En principe, ne peuvent bénéficier de cette clémence les agents ayant volé dans des colis destinés à des prisonniers de guerre. Subordonnée à une visite médicale et à la révision de la sanction initiale (révocation) en « dernier avertissement », « retard d’avancement », « rétrogradation » ou « déplacement pour mesure disciplinaire », la réintégration fait obligation à l’agent de renoncer à tout dédommagement : « Si vous acceptez d’être réintégré, vous serez traité, aux points de vue de votre position en échelle et de vos droits à la retraite comme si vous aviez été, pendant votre absence, en situation de disponibilité, sans faculté de versements. »


Ces réintégrations ne font pas l’unanimité, y compris au sein de l’entreprise. Ainsi, lors d’une réunion de la Commission départementale provisoire de la main-d’oeuvre de Saône-et- Loire, qui réunit représentants des employeurs et des salariés, tenue à Châlons-sur-Saône le 9 octobre 1945, l’une des questions évoquées touche justement au « réembauchage à la SNCF ». Le procès-verbal de la séance rapporte l’intervention du représentant de la SNCF, M. Debarbouille, qui « fait remarquer que des agents ayant volé pendant l’occupation ont été réembauchés parce que leurs vols ont été considérés comme “vols patriotiques”, ce qui n’était pas le cas » et précise que ces réembauchages « ont d’ailleurs été très mal accueillis par le personnel honnête ». Les exemples de candidats à la réintégration écartés in extremis grâce à la vigilance de l’encadrement en place ne manquent pas. Ainsi, le 11 avril 1945, le chef de gare de Lozanne (Rhône) appelle l’attention de sa hiérarchie sur le passé de Joseph M., ancien brigadier de manutention à Lyon-Vaise. Révoqué pour vol et condamné à six mois de prison le 17 juin 1943 par le tribunal correctionnel de Lyon, notre homme avait refait surface à Lozanne comme « chef de poste des gardes-voies requis » et avait profité de sa nouvelle affectation pour dérober, le 14 janvier 1944, deux colis express (vol reconnu par lui) et un colis de prisonnier de guerre (vol qu’il conteste). Traduit devant le tribunal spécial, il est relaxé le 24 mai 1944 au bénéfice du doute pour le colis de prisonnier de guerre, le reste du vol bénéficiant de cette relaxe. S’il échappe à la justice, l’intervention du chef de gare de Lozanne empêche sa réintégration.

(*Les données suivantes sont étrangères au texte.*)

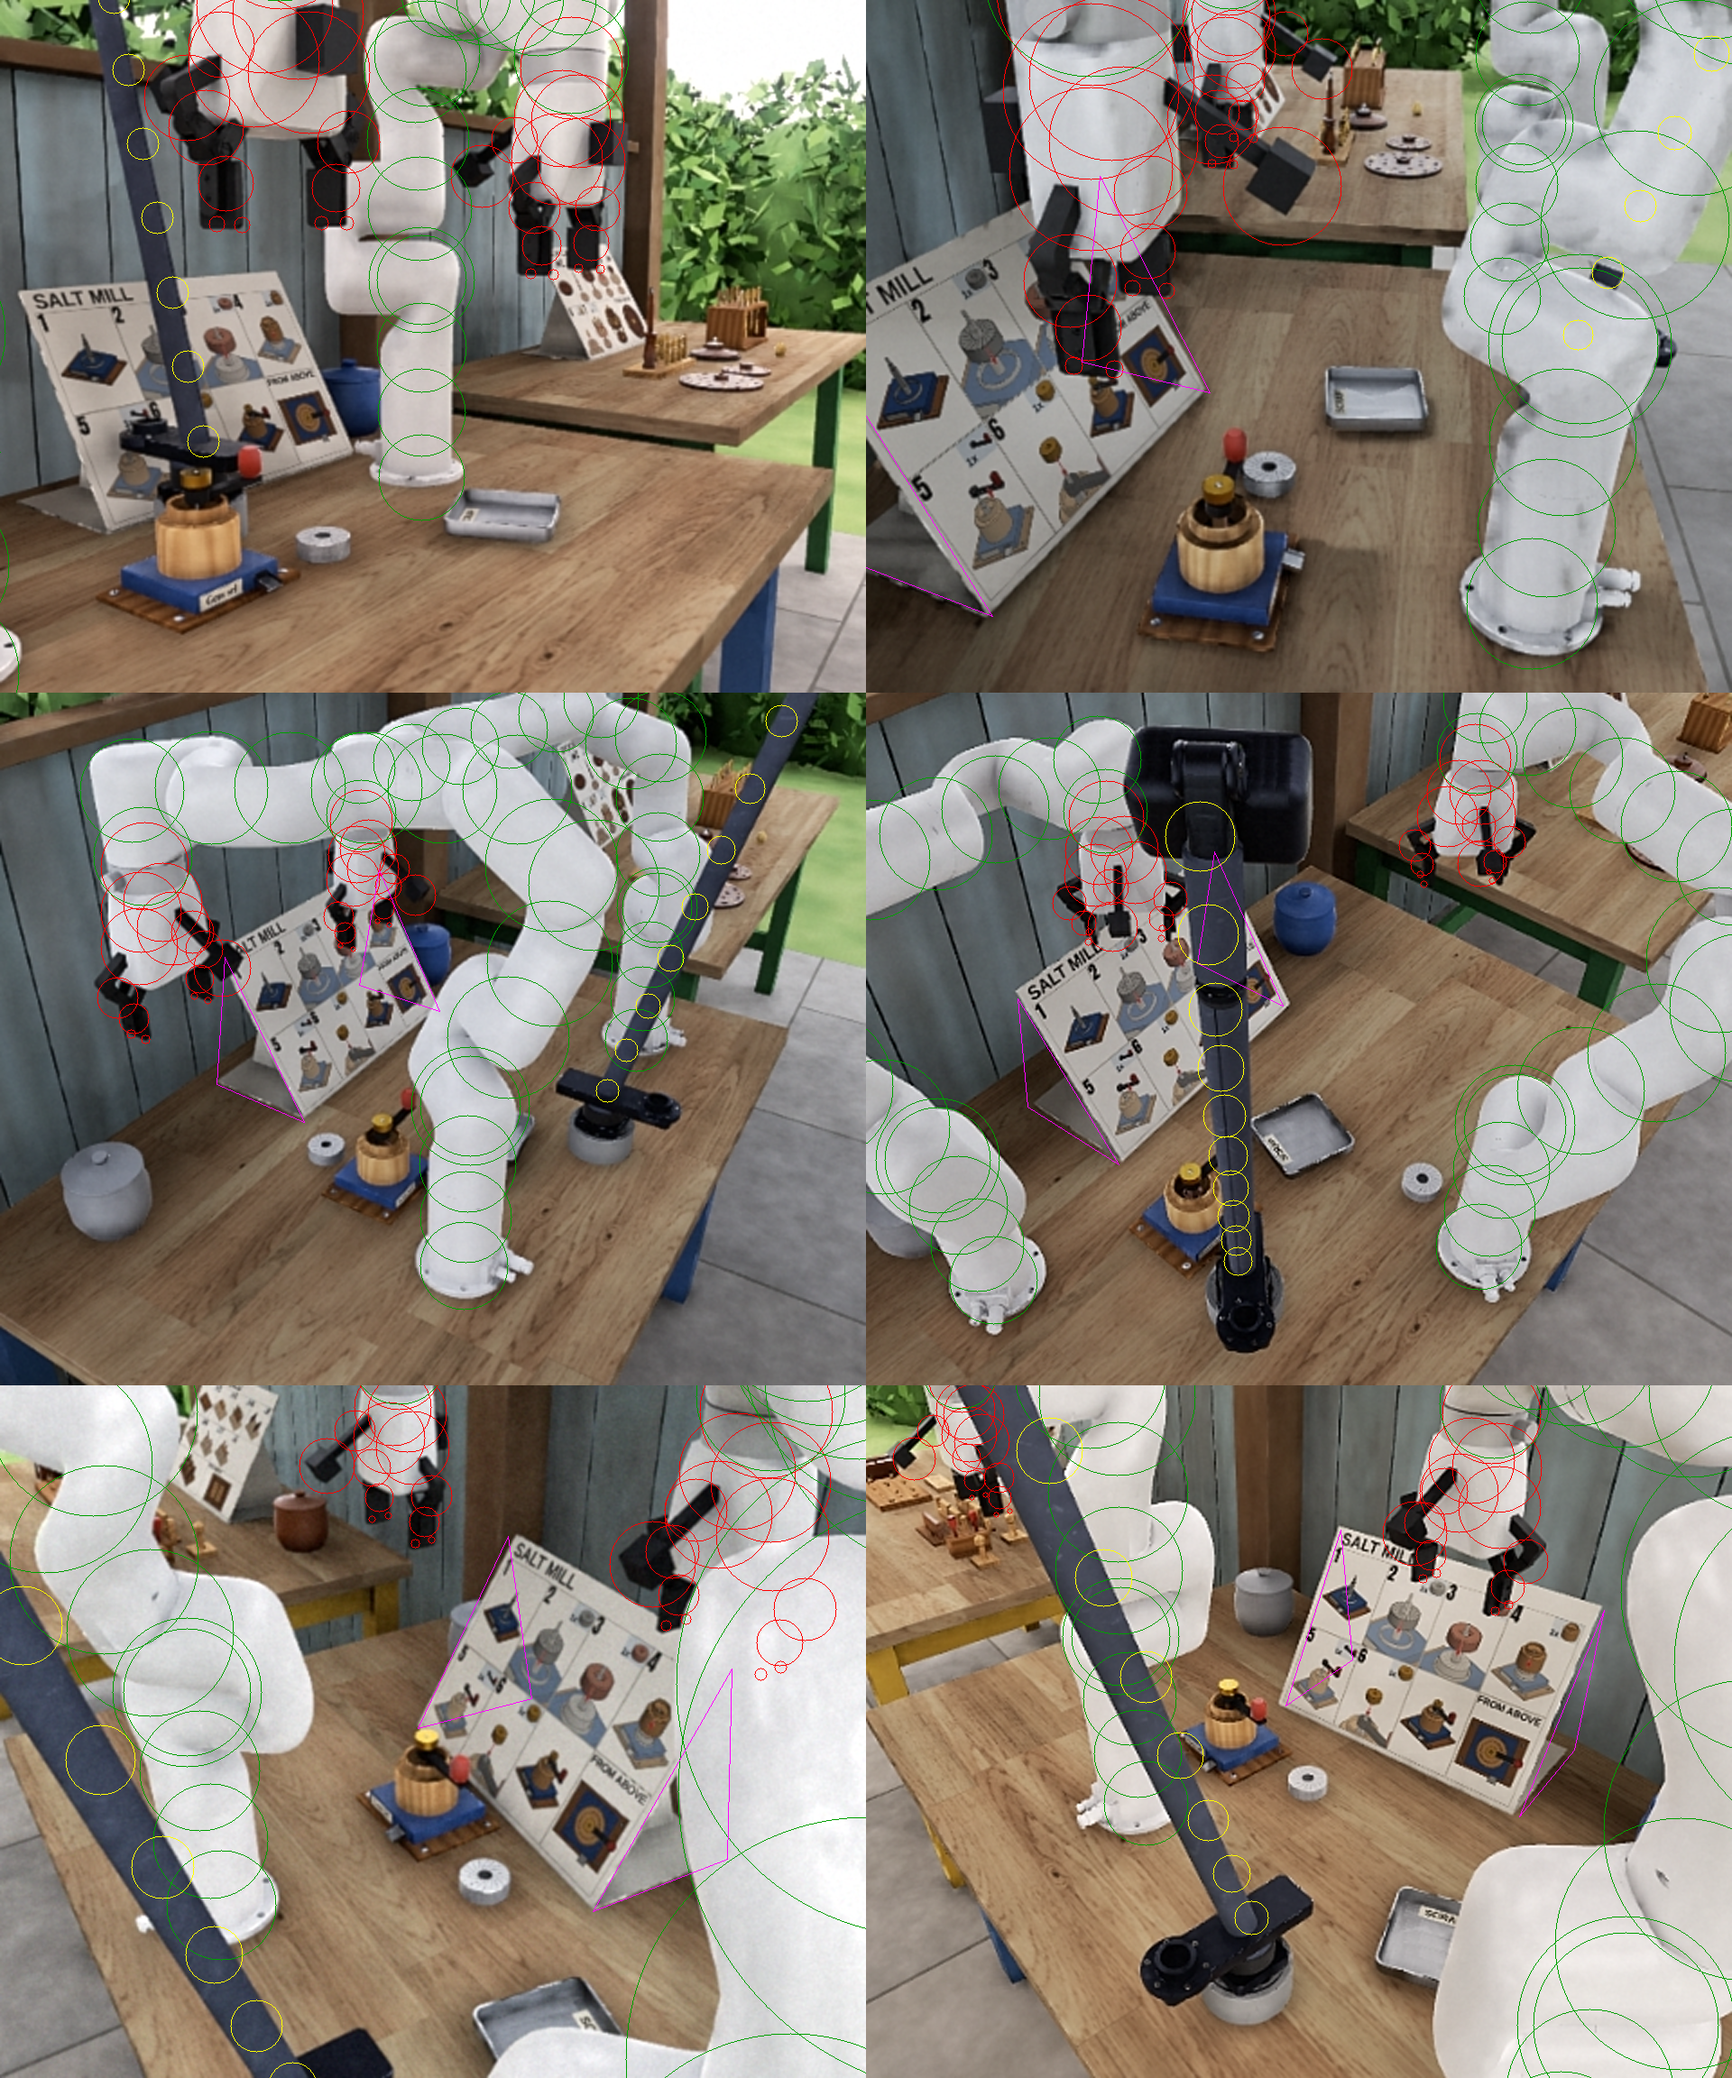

En mars 1946, Notre Trafic, journal du Service commercial de la SNCF, signale que loin d’avoir cessé avec la guerre, les vols sont de nouveau en augmentation. Et, comme aux heures les plus sombres, les cheminots sont montrés du doigt : « Nous savons que la réalité est différente et que presque toujours ces vols sont commis par des étrangers, mais la clientèle n’entre pas dans ces considérations ; elle a confié ses marchandises au Chemin de fer, il en est responsable jusqu’à la livraison et s’il y a perte ou vol on nous objecte : “C’est à vous de faire votre police”. » La Surveillance générale, dont les effectifs ont été renforcés (plus de 4 000 agents) est toujours en première ligne, mais cela ne suffit pas. Les cheminots sont invités à faire de « l’auto-défense » afin de démasquer « la brebis galeuse » qui a pu se glisser dans leurs rangs, mais aussi « faire la chasse aux voleurs amateurs ou professionnels qui rôdent [et] sont souvent beaux parleurs, et très aimables… ». Surtout, ils doivent veiller à ne pas faciliter les vols en vérifiant la solidité des emballages, en surveillant de près colis et bagages, en expulsant les personnes étrangères au service, etc. « Tous au travail donc, pour que notre corporation soit délivrée des soupçons que certains voudraient faire peser sur elle et que, dans nos compte, on assiste à une diminution verticale des sommes inscrites dans cette agaçante rubrique “Indemnités pour pertes et vols”. »


Cette étude s’appuie sur l’exploitation d’un certain nombre de dossiers mis en ligne par le Centre des Archives historiques SNCF (CAH) du Mans, notamment sous les cotes 25LM (Service central du personnel) 240-1 (statistiques, 1941-1946) ; 25LM 240-2 (Procès-verbaux de la Sous-commission de surveillance générale de décembre 1941 à mai 1943 et de la Commission consultative de surveillance générale de juillet 1943 à juillet 1944) ; 505LM 544-1 (Prévention et répression des vols dans l’enceinte du chemin de fer, 1938-1944).